Overview
Acute coronary syndrome (ACS) encompasses a continuum of clinical situations secondary to acute myocardial ischemia. In France, it is a major health problem and represented 60,000 to 65,000 hospitalizations in 2010. In 2015, a diagnosis of ACS was made in 15 to 25% of patients consulting for chest pain in emergency medicine.
The incidence of ACS is estimated between 80,000 and 100,000 new cases per year. At the University Hospital Center (CHU) of Réunion, acute chest pain is the leading cause of discharges from the Mobile Emergency and Resuscitation Service (SMUR). In 2019, it represented 23% of exits, 8.5% of which concerned SCAs.

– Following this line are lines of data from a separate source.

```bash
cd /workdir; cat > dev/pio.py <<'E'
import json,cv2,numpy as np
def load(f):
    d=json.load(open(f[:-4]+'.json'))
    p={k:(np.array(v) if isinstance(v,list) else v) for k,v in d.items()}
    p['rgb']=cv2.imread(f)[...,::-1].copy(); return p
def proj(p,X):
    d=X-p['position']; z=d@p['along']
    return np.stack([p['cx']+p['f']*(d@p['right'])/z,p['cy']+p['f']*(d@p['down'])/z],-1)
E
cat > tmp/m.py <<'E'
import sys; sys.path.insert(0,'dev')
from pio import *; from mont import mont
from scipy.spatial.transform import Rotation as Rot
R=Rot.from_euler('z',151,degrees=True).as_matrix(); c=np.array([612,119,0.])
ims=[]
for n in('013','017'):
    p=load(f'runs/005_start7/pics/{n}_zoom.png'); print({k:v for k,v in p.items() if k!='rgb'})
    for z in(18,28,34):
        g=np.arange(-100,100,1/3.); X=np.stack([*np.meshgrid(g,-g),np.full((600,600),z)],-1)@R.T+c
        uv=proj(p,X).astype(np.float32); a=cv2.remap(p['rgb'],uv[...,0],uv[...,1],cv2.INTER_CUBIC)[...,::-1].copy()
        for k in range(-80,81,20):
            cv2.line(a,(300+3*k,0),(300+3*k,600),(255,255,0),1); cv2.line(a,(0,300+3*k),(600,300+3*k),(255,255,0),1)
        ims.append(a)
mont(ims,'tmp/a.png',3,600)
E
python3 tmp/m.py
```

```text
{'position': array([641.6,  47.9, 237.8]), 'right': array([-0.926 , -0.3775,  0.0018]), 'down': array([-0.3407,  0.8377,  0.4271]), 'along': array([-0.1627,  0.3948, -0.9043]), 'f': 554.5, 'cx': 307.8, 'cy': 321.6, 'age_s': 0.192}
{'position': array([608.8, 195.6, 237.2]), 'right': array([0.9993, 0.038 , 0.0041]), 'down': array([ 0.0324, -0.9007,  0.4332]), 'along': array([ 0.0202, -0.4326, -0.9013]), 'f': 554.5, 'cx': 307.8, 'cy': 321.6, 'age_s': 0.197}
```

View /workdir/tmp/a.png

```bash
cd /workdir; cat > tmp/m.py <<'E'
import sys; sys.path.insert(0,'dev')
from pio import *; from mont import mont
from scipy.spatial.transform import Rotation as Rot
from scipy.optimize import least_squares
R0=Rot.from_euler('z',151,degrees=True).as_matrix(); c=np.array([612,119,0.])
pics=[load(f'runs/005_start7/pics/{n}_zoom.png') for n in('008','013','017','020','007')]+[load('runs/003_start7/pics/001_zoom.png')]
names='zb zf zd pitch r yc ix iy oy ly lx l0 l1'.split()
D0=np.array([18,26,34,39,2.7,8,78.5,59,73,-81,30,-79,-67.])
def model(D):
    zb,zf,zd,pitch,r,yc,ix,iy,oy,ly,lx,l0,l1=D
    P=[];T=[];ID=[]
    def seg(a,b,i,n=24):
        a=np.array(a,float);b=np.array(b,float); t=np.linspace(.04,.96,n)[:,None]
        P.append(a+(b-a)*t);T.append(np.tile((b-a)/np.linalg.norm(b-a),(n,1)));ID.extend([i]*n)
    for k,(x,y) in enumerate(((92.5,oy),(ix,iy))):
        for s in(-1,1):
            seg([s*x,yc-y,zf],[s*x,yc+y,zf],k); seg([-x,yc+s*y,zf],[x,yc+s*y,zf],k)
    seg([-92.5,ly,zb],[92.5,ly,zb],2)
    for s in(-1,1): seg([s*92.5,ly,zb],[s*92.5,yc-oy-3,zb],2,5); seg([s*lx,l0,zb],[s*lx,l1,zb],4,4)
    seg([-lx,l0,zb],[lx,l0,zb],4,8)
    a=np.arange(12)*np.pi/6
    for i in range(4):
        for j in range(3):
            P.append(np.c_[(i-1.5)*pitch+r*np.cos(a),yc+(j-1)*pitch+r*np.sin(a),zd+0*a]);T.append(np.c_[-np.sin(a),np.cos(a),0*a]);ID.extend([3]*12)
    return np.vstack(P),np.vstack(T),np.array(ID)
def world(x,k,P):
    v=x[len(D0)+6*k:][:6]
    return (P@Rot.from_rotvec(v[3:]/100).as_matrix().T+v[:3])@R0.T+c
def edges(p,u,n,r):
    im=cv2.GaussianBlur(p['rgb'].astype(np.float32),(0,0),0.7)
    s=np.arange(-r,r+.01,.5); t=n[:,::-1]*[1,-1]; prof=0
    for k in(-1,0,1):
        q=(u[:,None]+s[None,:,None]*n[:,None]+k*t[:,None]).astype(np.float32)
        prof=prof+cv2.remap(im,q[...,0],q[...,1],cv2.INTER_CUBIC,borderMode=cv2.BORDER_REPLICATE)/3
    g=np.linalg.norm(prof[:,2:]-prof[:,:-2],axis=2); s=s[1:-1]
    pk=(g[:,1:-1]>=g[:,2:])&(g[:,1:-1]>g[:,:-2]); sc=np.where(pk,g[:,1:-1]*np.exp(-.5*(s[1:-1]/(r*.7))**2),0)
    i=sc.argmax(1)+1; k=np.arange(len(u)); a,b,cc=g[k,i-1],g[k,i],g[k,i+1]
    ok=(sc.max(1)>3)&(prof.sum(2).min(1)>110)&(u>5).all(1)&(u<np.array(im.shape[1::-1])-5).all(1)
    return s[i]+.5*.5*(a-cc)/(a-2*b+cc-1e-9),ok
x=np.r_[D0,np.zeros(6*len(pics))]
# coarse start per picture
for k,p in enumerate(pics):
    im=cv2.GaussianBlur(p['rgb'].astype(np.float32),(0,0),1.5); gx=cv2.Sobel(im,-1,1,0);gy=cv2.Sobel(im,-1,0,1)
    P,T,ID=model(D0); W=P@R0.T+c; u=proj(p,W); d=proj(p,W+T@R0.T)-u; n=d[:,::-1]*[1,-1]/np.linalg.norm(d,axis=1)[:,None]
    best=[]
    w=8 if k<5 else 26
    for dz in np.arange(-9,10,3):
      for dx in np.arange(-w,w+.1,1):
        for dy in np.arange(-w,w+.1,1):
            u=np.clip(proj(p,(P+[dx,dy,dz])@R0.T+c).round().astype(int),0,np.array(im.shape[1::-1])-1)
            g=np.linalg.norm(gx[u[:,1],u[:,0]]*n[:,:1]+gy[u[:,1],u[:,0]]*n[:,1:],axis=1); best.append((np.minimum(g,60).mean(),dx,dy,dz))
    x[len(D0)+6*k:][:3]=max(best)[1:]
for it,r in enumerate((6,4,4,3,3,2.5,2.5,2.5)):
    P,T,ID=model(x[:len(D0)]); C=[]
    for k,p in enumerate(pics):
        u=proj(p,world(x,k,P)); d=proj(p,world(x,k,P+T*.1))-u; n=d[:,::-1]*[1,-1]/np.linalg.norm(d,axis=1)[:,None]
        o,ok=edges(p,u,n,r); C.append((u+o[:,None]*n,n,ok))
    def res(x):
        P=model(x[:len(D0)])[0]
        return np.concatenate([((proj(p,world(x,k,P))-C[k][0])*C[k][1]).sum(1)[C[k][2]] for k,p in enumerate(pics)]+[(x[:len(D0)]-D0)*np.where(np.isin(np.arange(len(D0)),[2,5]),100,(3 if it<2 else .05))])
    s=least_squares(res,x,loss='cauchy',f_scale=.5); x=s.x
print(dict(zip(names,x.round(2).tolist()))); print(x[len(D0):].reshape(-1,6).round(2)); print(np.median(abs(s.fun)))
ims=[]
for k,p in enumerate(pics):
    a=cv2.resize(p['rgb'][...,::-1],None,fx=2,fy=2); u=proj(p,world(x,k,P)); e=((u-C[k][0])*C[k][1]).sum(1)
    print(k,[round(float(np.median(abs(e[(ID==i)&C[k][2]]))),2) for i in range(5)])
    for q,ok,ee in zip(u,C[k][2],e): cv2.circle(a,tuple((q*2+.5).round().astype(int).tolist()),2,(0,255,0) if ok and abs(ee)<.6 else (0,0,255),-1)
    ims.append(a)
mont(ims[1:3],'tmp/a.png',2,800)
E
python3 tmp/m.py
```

The SCA can be anxiety-provoking due to its unexpected and brutal nature. Pain related to myocardial ischemia generates anxiety. This increases when patients associate these pains with death. This anxiety is exacerbated by waiting times for care, especially for patients living in rural areas. In addition, conditions relating to medical care such as noise and the pre-hospital medical environment are perceived as influencing anxiety by patients.
The prevalence of anxiety is high, ranging from 30 to 48.5%, in patients with chest pain and/or ACS. A 2020 meta-analysis revealed that anxious patients at the start of their ACS treatment had an increased risk of death, non-fatal myocardial infarction, rehospitalization, recurrence of ACS and the need for coronary revascularization repeated. Overall, ACS patients with anxiety have a 21% increased risk of mortality and 47% increased risk of adverse cardiovascular events compared to those without anxiety.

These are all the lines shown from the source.